Masalah besar muncul ketika Kuntilanak Hitam yang terkurung selama 12 tahun tiba-tiba bebas ke dunia manusia akibat kesalahan Raka. Untuk memperbaiki keadaan, Raka harus magang pada dukun legendaris Mbah Djambrong (Adi Sudirja). Proses magang ini penuh dengan pelajaran unik seperti topo patigeni dan berburu tali pocong perawan yang menghadirkan suasana lucu sekaligus menegangkan.

Ide cerita Dukun Magang berasal dari kegelisahan Ki Semar RBS yang melihat banyak anak muda memutus hubungan dengan tradisi karena merasa sudah modern. “Lewat benturan Raka dan Mbah Djambrong, saya ingin menunjukkan bahwa akal sehat dan ilmu warisan sebenarnya bisa saling berdialog, bukan saling meniadakan,” ujarnya.

Dalam film ini, horor menjadi fondasi utama yang dibaurkan dengan unsur komedi lewat karakter Boiman dan Fajar. Sutradara menyatakan bahwa komedi muncul sebagai reaksi manusiawi para tokoh di saat situasi menegangkan, bukan sekadar lelucon verbal.

Konsep visual dalam film juga menjadi perhatian dengan gambaran dua dunia yang berbeda. Dunia kampus ditampilkan terang dan modern, sedangkan Desa Kalimati digambarkan remang dengan kepulan dupa dan warna-warna tanah. Komposisi gambar kampus dibuat simetris dan rapi, sementara dunia dukun tampil organik dan berantakan, menonjolkan benturan cara berpikir kedua dunia tersebut.

Jefan Nathanio selaku pemeran Raka mengaku tantangan terbesar adalah memerankan karakter yang skeptis terhadap hal supranatural. Ia melakukan riset dengan mencari pengalaman dari orang-orang yang percaya fenomena gaib agar bisa memerankan dari sudut pandang yang berbeda.
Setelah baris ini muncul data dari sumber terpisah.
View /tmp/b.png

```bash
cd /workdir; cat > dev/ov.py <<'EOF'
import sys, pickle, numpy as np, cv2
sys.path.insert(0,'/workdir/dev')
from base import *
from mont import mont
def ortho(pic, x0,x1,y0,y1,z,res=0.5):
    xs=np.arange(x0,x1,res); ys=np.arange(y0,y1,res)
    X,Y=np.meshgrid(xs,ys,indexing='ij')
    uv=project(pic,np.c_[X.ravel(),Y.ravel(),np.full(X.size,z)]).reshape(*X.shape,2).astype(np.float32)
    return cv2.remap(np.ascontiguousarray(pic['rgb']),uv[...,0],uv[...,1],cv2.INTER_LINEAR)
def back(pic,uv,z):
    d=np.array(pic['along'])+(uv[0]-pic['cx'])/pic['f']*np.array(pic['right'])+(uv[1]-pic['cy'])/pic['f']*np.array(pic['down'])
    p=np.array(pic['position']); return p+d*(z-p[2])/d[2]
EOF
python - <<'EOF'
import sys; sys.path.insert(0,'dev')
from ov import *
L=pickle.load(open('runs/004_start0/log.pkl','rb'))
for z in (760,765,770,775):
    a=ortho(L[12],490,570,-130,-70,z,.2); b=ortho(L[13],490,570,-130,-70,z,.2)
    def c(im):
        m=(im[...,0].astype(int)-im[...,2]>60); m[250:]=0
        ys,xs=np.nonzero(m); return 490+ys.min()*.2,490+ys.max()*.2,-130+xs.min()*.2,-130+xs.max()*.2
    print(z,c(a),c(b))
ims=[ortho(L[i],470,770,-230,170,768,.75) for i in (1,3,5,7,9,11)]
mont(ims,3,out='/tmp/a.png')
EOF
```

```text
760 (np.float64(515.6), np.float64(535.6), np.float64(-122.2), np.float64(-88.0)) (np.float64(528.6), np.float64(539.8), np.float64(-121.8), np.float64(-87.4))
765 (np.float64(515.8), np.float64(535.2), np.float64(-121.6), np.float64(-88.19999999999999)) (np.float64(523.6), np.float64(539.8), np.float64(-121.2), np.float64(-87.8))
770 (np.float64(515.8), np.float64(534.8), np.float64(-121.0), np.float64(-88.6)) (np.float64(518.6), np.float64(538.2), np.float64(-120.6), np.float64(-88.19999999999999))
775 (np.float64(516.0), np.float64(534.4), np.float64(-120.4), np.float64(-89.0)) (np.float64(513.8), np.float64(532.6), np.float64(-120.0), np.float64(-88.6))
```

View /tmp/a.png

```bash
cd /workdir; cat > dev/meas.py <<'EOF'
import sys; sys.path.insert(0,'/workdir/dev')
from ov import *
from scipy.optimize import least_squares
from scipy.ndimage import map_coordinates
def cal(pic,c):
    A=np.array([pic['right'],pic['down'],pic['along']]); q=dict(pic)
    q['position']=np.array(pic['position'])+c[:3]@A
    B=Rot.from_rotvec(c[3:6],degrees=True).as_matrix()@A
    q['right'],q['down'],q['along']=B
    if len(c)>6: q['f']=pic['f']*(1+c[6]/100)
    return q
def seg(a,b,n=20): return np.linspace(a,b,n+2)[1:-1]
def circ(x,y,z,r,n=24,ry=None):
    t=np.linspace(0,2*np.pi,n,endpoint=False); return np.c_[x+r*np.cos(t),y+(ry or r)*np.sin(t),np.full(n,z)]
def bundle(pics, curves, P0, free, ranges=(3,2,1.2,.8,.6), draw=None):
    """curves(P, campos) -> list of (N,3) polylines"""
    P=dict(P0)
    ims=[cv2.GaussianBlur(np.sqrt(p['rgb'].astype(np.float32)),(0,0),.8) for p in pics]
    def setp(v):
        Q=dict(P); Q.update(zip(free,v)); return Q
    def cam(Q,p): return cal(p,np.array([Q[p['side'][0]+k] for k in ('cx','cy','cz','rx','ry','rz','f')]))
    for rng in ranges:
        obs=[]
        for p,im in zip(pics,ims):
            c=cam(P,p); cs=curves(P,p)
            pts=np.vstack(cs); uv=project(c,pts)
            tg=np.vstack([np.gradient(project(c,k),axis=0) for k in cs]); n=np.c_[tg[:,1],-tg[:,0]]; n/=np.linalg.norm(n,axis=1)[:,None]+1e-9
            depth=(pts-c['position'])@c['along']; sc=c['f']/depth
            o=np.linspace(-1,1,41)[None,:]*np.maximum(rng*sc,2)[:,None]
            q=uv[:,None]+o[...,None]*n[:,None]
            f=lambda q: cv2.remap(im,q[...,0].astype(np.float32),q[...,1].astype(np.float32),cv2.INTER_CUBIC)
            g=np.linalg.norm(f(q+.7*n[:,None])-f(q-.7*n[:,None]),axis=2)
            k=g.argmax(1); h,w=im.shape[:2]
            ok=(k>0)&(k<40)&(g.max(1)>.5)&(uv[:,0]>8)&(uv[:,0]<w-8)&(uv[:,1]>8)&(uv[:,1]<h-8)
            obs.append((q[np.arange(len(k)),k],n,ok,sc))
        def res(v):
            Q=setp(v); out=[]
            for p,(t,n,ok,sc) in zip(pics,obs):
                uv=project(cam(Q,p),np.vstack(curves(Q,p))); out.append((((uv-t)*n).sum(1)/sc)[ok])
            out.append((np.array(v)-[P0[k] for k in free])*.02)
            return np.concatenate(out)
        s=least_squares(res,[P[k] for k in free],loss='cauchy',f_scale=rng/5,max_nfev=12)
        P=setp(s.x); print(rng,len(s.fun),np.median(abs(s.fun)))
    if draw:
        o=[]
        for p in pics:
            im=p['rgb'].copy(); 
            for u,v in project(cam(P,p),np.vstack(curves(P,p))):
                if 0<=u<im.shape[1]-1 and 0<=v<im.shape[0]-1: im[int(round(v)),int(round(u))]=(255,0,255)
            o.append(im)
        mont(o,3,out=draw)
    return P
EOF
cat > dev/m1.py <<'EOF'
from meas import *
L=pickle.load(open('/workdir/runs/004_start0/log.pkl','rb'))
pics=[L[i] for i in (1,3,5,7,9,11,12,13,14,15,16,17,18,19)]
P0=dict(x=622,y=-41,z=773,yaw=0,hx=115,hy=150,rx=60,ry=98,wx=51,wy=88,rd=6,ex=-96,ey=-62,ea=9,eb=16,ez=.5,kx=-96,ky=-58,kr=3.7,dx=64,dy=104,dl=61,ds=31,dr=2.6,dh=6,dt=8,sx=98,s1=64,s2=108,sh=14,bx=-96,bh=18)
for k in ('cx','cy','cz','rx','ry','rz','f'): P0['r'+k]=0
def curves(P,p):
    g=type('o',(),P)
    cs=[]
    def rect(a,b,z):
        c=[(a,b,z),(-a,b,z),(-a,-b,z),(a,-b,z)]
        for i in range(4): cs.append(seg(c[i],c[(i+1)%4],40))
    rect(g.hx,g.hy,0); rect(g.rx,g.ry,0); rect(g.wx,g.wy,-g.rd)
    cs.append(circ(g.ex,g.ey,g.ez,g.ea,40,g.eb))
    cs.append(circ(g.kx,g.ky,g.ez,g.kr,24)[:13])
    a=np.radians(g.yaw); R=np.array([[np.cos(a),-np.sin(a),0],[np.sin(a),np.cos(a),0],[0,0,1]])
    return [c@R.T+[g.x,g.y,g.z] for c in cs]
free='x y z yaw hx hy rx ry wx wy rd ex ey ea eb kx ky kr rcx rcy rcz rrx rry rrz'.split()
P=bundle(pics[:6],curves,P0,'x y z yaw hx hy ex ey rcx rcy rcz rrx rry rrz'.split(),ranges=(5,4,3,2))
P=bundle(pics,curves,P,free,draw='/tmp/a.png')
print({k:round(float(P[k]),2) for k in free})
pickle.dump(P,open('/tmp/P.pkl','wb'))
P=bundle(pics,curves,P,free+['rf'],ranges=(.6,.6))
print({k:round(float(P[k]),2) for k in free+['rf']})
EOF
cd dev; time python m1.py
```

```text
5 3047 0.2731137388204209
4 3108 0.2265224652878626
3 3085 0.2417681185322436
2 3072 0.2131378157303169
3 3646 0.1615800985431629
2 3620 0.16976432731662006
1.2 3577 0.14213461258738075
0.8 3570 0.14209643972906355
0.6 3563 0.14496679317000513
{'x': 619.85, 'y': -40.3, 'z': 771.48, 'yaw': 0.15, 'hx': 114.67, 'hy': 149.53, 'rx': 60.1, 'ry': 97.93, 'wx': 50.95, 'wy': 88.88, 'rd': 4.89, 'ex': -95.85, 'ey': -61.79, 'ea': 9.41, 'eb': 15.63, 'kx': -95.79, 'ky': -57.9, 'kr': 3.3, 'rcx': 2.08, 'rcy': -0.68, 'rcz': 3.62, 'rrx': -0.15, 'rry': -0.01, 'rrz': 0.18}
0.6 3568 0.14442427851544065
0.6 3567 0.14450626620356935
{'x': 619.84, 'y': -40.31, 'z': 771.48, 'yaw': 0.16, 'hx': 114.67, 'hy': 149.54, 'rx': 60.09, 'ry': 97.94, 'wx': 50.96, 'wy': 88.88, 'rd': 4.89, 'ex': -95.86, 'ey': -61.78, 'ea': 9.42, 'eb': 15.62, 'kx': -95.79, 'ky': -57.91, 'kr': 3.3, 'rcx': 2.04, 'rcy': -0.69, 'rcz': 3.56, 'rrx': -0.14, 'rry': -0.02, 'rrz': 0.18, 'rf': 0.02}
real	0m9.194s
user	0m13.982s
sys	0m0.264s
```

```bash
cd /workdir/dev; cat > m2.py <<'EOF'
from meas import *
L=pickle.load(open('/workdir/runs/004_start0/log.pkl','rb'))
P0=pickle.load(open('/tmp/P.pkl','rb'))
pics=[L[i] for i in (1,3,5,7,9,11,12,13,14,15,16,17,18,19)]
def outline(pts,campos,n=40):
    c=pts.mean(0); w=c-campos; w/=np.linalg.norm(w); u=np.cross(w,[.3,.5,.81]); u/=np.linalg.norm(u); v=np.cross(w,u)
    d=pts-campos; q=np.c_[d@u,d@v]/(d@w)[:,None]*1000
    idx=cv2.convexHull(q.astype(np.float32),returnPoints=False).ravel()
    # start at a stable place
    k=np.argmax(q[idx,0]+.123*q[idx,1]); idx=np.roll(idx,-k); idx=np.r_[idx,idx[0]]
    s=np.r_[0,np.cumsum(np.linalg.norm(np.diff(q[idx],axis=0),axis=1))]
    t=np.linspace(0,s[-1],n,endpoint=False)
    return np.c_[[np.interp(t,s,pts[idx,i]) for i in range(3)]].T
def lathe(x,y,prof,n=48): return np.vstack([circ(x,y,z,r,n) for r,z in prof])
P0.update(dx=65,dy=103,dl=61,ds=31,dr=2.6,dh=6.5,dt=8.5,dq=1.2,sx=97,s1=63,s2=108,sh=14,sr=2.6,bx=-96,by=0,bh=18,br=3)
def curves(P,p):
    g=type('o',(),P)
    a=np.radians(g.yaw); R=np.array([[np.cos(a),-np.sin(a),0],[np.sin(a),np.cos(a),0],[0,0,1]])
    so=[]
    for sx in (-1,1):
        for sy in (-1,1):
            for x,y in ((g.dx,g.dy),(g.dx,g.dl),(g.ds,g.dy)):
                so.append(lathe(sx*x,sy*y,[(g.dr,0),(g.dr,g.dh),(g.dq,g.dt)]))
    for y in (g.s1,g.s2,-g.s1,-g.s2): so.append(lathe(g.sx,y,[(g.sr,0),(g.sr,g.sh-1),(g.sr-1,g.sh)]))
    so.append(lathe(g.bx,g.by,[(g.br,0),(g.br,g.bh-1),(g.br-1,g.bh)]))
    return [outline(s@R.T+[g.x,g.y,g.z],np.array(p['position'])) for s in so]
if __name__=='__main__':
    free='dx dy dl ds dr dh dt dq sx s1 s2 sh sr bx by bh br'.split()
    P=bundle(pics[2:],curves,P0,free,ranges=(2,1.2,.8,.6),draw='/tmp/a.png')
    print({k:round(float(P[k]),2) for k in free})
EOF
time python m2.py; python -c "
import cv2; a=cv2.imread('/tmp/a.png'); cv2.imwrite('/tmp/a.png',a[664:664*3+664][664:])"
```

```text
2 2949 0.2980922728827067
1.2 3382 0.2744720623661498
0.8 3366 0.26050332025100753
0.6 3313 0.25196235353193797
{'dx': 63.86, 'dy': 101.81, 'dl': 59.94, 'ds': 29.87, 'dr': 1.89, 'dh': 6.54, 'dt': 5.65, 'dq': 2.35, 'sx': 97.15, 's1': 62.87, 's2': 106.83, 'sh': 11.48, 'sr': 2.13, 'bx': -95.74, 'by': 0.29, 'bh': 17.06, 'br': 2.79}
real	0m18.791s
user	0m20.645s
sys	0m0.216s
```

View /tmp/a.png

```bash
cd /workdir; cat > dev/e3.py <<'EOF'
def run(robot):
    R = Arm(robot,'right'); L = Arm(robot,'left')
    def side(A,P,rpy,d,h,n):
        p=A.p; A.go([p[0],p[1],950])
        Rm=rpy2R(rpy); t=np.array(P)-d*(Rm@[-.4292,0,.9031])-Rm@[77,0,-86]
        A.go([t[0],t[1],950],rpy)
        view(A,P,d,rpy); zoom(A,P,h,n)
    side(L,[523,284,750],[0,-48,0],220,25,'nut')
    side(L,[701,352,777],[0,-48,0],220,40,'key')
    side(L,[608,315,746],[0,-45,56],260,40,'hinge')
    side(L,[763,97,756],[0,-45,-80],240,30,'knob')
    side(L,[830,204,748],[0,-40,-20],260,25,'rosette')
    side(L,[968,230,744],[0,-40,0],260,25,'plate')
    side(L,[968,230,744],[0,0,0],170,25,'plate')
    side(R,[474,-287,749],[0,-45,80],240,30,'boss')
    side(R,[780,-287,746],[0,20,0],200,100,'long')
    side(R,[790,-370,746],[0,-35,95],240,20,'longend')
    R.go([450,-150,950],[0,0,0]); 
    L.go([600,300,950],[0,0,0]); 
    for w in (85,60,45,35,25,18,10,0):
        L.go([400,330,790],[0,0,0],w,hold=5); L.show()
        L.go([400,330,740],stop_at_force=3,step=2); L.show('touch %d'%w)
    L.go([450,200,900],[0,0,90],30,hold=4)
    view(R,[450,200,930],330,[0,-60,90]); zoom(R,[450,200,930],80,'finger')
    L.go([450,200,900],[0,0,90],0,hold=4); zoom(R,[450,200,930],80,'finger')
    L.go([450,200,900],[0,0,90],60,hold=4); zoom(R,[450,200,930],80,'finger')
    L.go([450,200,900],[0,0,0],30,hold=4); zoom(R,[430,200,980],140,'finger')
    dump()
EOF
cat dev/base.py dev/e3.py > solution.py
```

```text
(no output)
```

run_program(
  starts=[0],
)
“Sejujurnya aku tipikal orang yang tidak percaya hal yang nggak realistis, tapi ketika memerankan Raka, aku harus menggali dari pandangan yang berbeda. Aku tanya teman-teman yang pernah mengalami hal itu untuk memahami berbagai reaksi manusia,” katanya.

Dukun Magang menjadi sajian unik yang memadukan horor dengan komedi secara seimbang. Lewat narasi dan visual yang khas, film ini menggambarkan dialog antara modernitas dan tradisi dengan cara yang menghibur namun menghormati budaya.

Film ini juga menjadi salah satu upaya memperkenalkan kembali nilai-nilai tradisi kepada generasi muda melalui media populer. Kehadiran para komika dan konsep cerita yang segar membuat Dukun Magang layak dinantikan penayangannya di bioskop.

Dengan perpaduan genre yang matang dan dakapan cerita yang kuat, film ini berpotensi menjadi tontonan favorit bagi penikmat horor dan komedi Indonesia. Penggemar film juga dapat melihat bagaimana Kekuatan tradisi dan logika modern dapat berjalan berdampingan secara harmonis dalam sebuah karya seni.